人が人生の転機に直面したとき、どのように自らのキャリアを方向付けていくかという点において、非常に実践的な枠組みであると言えます。

経営者・人事担当者にとってのトランジション活用メリット

経営者・人事担当者が、誰もが人生で直面する「トランジション」の定義と概要を知っておくことは非常にメリットが大きいと言えるでしょう。なぜなら、レビンソンのトランジションで言えば、人はある一定の年齢で、同じ様な悩みや葛藤を抱える傾向にあります。
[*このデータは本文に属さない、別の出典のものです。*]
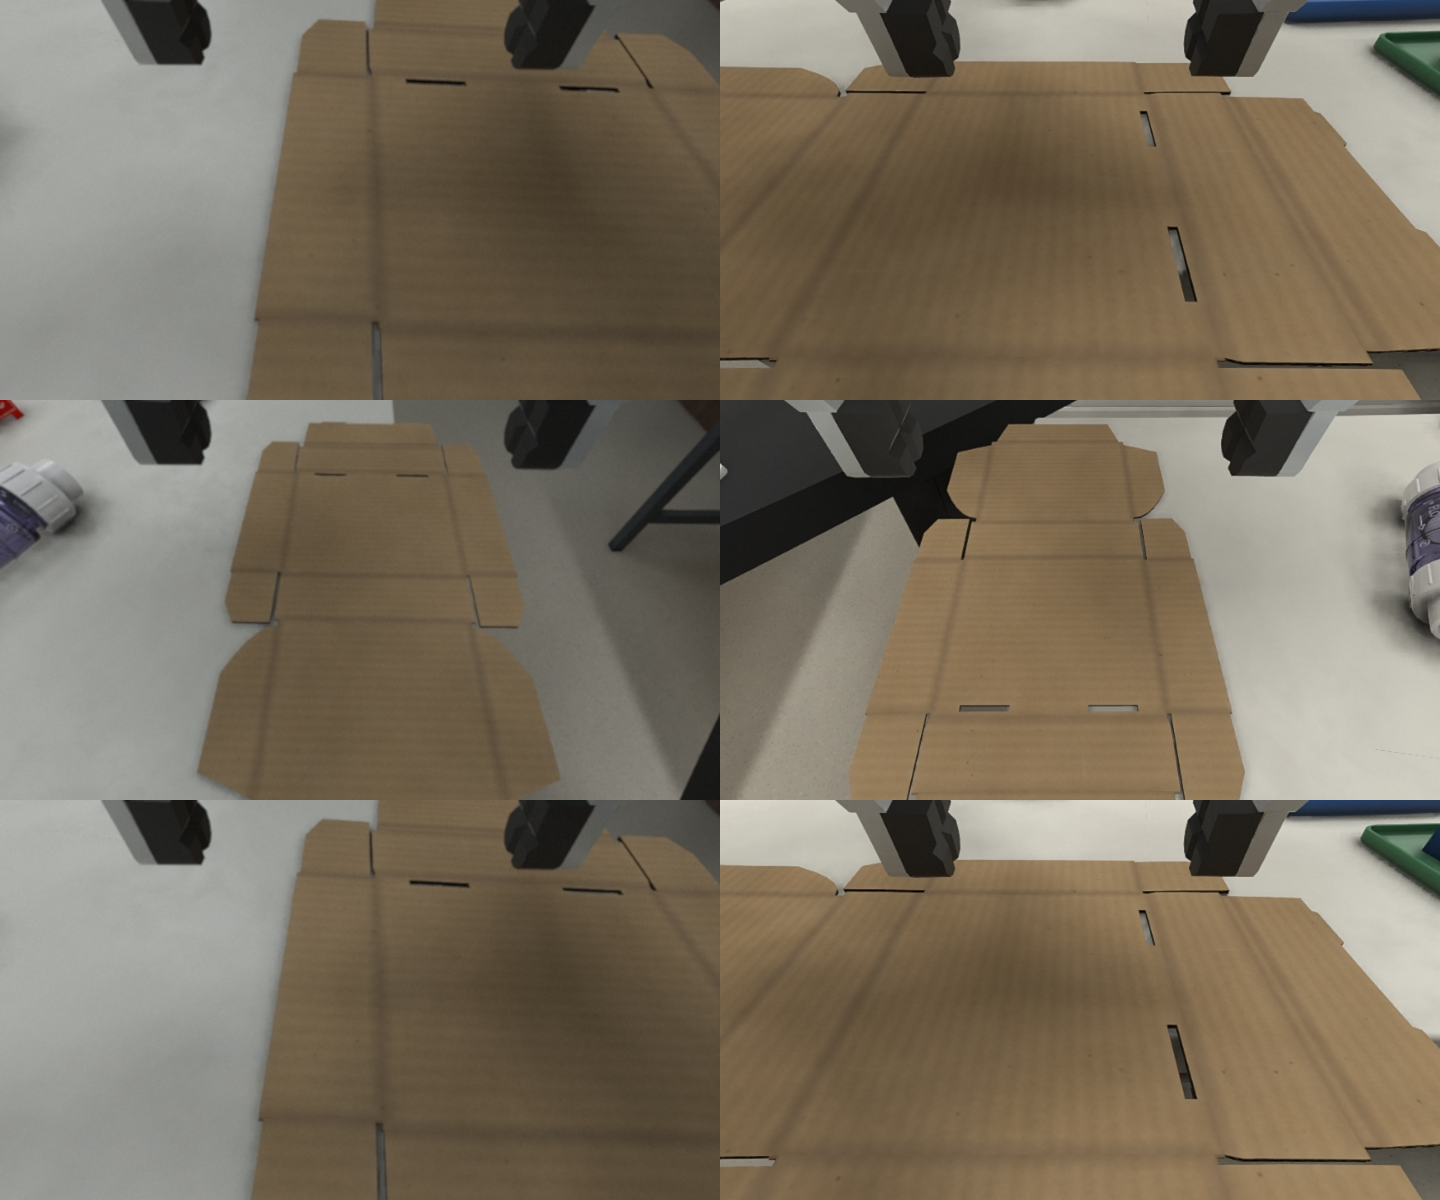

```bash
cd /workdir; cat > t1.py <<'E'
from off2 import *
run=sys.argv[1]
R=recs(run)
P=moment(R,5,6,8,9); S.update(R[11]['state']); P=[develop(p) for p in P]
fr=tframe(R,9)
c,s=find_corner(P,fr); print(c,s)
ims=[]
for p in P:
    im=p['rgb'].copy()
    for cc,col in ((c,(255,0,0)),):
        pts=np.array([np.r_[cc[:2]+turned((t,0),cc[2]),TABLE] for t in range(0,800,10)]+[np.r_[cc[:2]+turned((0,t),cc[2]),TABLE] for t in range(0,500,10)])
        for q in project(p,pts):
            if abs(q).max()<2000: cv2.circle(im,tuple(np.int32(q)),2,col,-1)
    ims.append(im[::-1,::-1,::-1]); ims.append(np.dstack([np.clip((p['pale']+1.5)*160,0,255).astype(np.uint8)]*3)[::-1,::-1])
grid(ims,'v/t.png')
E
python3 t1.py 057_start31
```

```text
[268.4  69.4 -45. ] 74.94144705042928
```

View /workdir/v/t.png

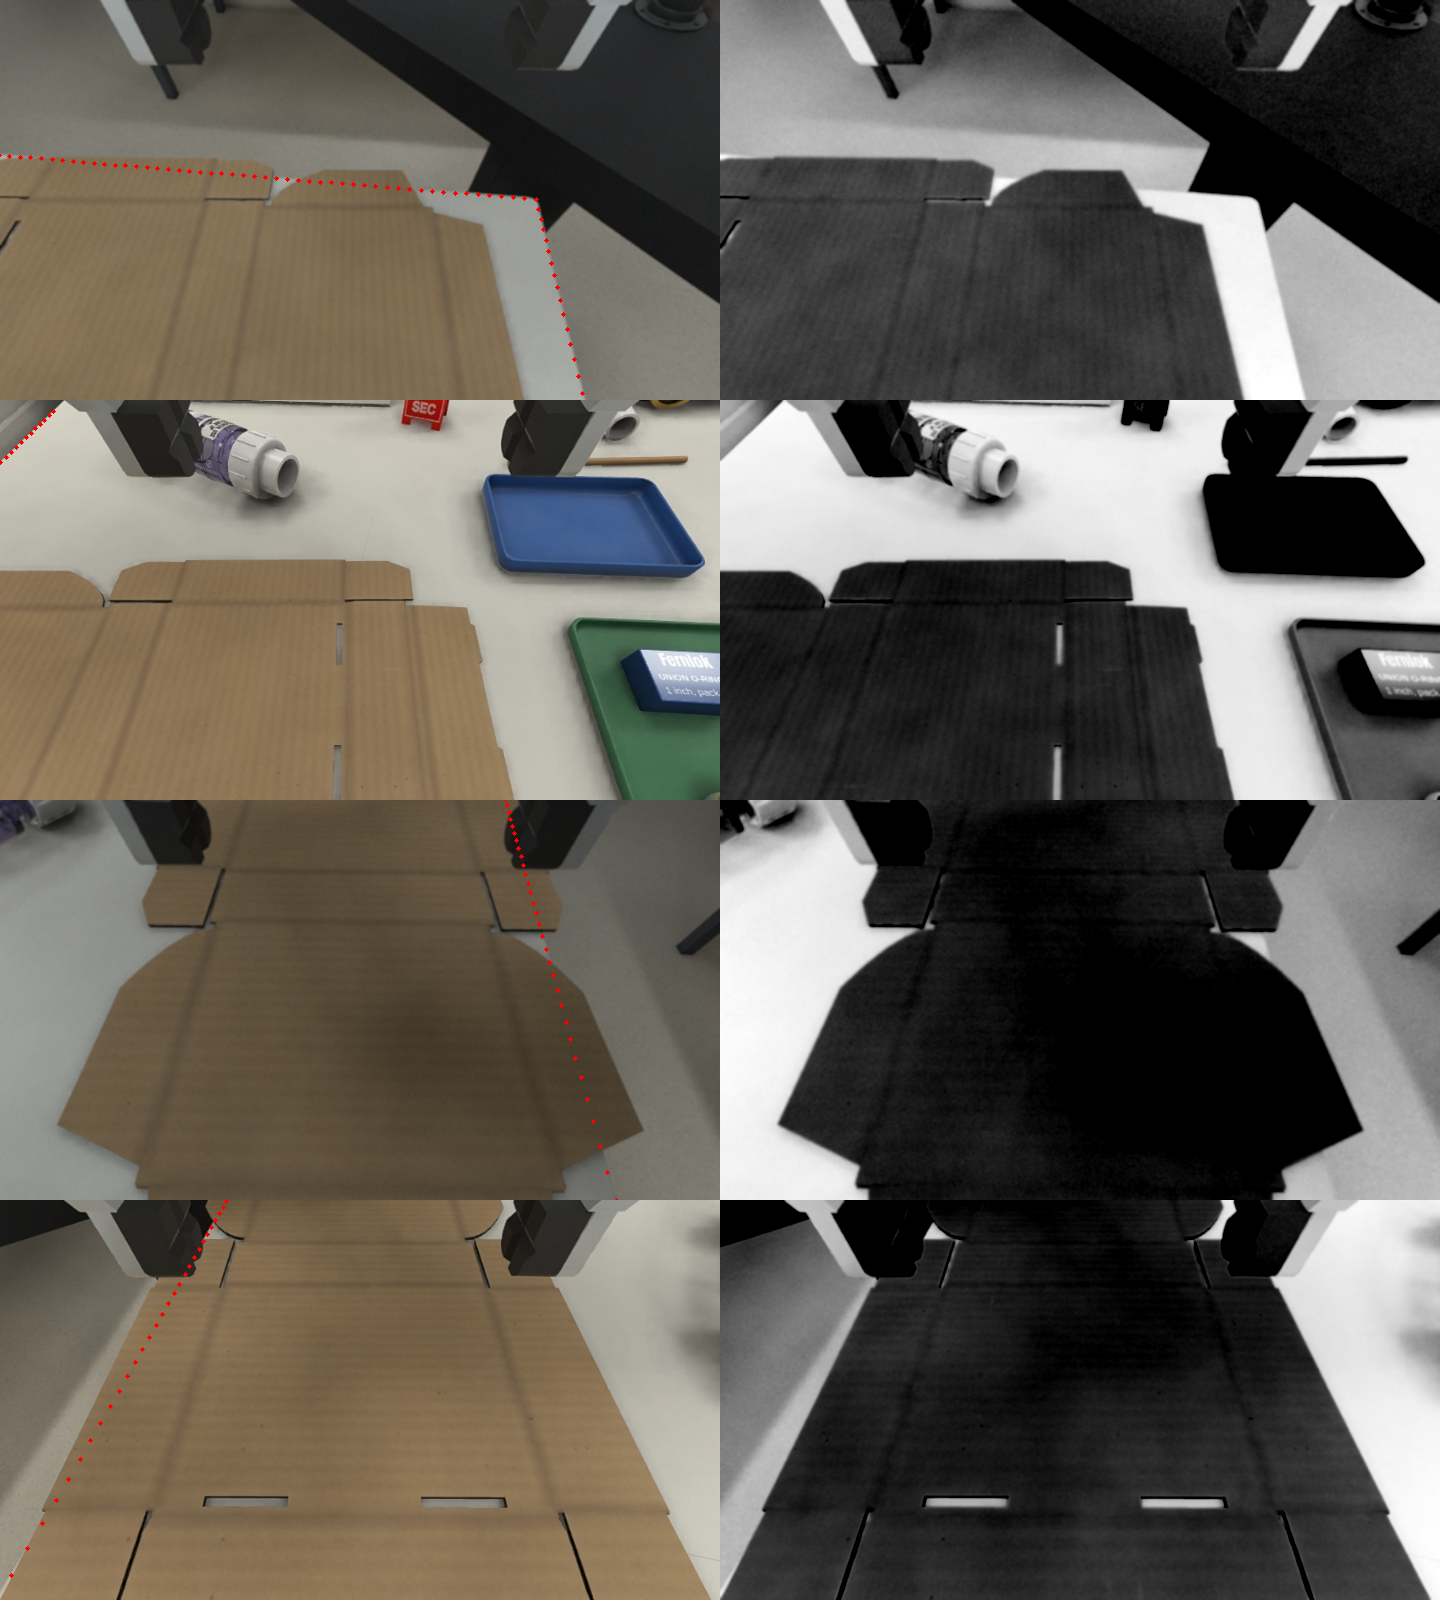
シュロスバーグのトランジションで言えば、期待していたことが起きた時・起きなかった時、あるいは予期せぬ出来事が起きたときなどに、人は葛藤を抱えるとしています。つまりは会社の変化により、従業員にトランジションが起こる可能性があるということです。

これらを経営者や人事が理解しておくと、会社の方針転換・戦略変更時の従業員への配慮・対応がより適切な形で実現可能です。

VUCAワールド×従業員のトランジションを考えよう

トランジションとは移行期や過渡期という意味であり、人生の転機となる出来事に遭遇している段階を指します。

VUCAワールドにおかれている企業は、様々な形で会社の方針転換(プロジェクトの中断・終了、事業売却、RPAなど機械への代替など)を図ることとなります。そういった時代において、人事担当者として従業員のトランジションを考えることは、中長期的に活躍し働いてもらうための一つの道標になるのではないでしょうか。